Let’s get this straight, once and for all, Social Media Marketing and Social Media Customer Support are two DIFFERENT things and require a different skillset each. So relying on your social media managers to handle customer support effectively without any training is like hoping to become a mother of dragons, for real.

That is not going to happen, right? So to mitigate that, make sure you devise an actionable and exhaustive set of standard operating procedures for your agents to stick to. These guidelines must include details about the:

  • Tone of conversation
  • Ideal response time
  • Answers to FAQs
  • A well-defined protocol for handling serious escalations and issues.

Keep a close eye on relevant conversations

Consumers tend to mention brands via hashtags rather than tagging the business itself. So you might as well have to keep a close eye on the conversation that is building around your brand. Research once quoted that most global brands were mentioned in hashtags during 91% of the instances as compared to only 9% of the instances where the brand was mentioned properly.

Take public conversations to private whenever necessary

Take a situation where a customer raises a concern on a social media platform.
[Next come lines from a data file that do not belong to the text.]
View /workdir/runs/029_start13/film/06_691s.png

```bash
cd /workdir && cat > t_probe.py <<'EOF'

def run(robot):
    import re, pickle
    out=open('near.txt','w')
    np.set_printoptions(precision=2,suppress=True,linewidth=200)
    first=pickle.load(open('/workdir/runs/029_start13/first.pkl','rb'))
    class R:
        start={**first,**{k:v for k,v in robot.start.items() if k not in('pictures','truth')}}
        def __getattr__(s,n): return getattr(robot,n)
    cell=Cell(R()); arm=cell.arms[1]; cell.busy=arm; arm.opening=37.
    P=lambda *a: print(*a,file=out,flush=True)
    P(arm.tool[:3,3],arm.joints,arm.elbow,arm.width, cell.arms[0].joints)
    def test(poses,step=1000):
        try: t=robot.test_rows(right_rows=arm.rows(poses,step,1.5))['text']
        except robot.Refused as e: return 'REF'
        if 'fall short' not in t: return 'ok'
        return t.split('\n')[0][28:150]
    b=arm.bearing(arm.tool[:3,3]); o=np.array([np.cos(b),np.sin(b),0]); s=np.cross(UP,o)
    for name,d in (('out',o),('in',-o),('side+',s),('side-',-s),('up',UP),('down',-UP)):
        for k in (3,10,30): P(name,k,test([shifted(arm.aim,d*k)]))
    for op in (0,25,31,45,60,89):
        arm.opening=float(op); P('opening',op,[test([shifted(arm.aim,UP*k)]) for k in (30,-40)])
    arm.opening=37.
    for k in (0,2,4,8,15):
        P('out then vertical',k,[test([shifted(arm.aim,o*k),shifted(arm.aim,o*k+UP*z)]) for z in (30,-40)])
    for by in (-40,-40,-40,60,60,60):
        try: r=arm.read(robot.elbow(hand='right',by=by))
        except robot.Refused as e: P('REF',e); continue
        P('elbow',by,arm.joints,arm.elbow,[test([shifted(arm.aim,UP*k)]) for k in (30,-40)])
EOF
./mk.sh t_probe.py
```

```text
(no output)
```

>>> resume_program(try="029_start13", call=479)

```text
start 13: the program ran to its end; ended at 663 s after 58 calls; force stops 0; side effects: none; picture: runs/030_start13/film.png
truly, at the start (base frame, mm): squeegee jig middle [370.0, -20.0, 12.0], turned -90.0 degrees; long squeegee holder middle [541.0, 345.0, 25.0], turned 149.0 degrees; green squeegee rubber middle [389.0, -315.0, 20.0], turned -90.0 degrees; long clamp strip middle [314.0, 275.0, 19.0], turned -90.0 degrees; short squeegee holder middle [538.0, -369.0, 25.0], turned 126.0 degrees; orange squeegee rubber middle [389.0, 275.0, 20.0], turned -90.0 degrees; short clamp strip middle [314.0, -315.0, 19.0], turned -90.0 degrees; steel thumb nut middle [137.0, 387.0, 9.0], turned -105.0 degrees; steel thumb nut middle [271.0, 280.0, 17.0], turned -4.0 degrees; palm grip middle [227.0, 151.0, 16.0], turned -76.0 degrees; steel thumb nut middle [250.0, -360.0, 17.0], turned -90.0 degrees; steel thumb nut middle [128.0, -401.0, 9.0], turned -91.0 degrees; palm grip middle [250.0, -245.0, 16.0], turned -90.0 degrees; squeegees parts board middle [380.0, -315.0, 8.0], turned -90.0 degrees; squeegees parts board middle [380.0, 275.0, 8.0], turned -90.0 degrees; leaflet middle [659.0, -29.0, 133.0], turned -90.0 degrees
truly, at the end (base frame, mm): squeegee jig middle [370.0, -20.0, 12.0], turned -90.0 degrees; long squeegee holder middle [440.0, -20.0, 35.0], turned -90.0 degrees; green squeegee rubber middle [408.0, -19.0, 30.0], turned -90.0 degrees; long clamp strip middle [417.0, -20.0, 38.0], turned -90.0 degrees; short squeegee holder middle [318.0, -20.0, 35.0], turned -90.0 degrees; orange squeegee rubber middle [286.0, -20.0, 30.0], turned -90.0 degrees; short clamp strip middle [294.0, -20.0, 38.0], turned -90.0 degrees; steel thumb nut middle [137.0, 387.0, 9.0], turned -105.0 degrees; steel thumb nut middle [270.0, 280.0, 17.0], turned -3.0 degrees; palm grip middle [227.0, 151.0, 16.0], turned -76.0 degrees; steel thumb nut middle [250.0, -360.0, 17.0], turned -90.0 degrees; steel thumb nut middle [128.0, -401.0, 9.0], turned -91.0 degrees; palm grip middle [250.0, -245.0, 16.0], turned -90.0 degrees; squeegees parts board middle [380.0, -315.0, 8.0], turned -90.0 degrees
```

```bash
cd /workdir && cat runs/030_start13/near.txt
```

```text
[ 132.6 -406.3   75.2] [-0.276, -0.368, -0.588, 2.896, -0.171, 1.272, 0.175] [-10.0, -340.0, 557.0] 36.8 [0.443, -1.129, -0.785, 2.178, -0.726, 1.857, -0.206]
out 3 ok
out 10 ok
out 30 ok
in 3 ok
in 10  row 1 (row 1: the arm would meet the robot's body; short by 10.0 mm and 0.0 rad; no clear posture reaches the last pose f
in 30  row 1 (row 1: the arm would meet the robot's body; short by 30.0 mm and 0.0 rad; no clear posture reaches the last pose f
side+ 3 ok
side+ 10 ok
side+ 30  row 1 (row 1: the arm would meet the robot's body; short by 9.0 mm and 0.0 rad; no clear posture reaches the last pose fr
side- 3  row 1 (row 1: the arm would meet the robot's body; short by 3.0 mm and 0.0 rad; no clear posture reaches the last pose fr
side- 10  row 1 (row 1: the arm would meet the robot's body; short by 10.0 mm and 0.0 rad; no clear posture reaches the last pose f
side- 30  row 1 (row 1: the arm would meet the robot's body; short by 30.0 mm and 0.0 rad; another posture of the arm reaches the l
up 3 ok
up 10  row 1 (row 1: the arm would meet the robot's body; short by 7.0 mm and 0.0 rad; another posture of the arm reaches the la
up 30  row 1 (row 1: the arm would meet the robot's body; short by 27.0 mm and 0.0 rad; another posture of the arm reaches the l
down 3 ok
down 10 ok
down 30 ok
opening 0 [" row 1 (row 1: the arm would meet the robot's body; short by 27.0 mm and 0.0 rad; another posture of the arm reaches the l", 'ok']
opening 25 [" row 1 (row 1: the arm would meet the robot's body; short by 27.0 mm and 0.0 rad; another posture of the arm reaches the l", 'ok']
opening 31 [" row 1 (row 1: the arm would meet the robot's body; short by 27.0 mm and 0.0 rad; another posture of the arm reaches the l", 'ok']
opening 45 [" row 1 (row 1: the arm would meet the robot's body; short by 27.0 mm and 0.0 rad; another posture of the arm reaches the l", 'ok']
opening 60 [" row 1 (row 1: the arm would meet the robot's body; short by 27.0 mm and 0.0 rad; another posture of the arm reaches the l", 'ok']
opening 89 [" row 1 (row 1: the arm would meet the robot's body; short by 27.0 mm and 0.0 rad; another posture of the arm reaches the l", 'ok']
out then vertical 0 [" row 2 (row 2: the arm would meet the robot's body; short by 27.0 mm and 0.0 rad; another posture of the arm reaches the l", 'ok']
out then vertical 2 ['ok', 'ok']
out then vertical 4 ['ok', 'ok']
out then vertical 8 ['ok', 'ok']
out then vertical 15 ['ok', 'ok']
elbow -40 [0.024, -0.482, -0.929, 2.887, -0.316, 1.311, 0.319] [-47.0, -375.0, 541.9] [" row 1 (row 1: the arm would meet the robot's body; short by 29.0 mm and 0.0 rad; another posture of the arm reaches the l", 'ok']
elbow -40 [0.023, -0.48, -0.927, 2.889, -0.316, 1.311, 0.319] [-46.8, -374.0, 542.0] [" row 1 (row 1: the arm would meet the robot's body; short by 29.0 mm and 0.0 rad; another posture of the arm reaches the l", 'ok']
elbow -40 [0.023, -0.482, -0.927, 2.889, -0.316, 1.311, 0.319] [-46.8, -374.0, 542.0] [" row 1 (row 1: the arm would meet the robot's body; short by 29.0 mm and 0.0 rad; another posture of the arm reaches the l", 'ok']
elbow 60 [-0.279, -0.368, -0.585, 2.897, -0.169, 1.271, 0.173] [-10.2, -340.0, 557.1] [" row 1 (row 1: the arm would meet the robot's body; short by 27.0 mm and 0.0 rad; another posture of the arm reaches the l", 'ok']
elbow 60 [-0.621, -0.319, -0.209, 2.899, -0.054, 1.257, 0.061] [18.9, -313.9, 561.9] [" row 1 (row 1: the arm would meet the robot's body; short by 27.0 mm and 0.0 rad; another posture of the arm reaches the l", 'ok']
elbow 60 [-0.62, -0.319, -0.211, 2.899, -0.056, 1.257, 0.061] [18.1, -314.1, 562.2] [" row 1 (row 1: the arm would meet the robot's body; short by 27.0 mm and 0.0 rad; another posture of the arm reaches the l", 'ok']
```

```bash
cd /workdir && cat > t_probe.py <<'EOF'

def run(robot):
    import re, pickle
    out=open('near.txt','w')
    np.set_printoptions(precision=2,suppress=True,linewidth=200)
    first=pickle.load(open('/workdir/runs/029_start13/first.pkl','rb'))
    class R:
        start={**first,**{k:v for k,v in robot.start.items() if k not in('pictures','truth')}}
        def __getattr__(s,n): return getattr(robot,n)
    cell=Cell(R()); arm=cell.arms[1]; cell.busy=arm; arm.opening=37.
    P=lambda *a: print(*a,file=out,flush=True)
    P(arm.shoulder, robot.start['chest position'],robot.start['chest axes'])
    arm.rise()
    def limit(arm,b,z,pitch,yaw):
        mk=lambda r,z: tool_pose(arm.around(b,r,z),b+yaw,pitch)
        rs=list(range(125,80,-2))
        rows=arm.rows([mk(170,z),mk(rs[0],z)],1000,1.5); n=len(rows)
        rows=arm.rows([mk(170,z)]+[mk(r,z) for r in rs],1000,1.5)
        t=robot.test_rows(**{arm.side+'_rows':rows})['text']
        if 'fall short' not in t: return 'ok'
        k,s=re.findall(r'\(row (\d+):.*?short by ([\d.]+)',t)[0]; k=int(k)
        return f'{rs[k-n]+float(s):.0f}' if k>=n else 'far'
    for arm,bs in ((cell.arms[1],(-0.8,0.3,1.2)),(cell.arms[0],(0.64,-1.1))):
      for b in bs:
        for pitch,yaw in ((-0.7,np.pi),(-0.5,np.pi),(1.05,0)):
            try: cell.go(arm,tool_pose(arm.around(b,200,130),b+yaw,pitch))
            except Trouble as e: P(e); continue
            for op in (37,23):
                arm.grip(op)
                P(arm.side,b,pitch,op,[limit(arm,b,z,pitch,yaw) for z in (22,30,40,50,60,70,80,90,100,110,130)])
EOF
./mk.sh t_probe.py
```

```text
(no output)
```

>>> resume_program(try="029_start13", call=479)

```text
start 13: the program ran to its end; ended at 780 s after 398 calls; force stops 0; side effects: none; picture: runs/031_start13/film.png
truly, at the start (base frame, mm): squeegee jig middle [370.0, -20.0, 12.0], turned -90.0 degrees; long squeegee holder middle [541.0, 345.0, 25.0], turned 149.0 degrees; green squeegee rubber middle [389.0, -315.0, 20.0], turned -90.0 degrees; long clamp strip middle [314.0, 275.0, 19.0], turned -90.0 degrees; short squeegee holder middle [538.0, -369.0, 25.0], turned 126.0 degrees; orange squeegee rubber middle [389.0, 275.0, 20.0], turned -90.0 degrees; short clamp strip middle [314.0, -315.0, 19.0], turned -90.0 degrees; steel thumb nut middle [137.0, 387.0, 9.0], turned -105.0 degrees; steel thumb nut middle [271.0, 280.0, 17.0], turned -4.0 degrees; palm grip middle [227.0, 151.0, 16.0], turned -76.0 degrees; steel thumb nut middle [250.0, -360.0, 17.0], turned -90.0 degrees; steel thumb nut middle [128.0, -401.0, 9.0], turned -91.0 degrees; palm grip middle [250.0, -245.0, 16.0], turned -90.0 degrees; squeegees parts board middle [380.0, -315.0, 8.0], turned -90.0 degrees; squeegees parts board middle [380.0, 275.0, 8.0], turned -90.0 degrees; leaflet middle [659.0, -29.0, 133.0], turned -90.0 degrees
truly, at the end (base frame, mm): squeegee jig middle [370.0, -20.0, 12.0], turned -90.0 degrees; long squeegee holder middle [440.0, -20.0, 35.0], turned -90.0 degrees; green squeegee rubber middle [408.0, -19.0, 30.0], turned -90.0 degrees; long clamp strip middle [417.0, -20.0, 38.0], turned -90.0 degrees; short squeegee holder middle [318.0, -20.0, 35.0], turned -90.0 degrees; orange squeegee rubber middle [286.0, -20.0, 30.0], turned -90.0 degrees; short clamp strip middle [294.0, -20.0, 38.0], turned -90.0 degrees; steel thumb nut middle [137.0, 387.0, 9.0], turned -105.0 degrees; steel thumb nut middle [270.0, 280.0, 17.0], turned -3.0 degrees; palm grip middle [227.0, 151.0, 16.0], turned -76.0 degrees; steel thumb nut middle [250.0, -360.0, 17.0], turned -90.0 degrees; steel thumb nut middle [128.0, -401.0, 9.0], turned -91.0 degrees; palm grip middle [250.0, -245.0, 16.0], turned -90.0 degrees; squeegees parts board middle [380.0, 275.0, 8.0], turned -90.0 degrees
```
Practically “everyone” is watching. Try to take pre-emptive measures and don’t prolong the conversation publicly, instead politely request the customer to shift to direct messages and figure out a middle ground together. As you don’t want to wash your dirty laundry out in the street.

The bottom line – In order to make your customers happy on social media, make sure you respond promptly after sufficiently understanding the situation. Make sure you remember your brand’s positioning while deciding your response to the customer.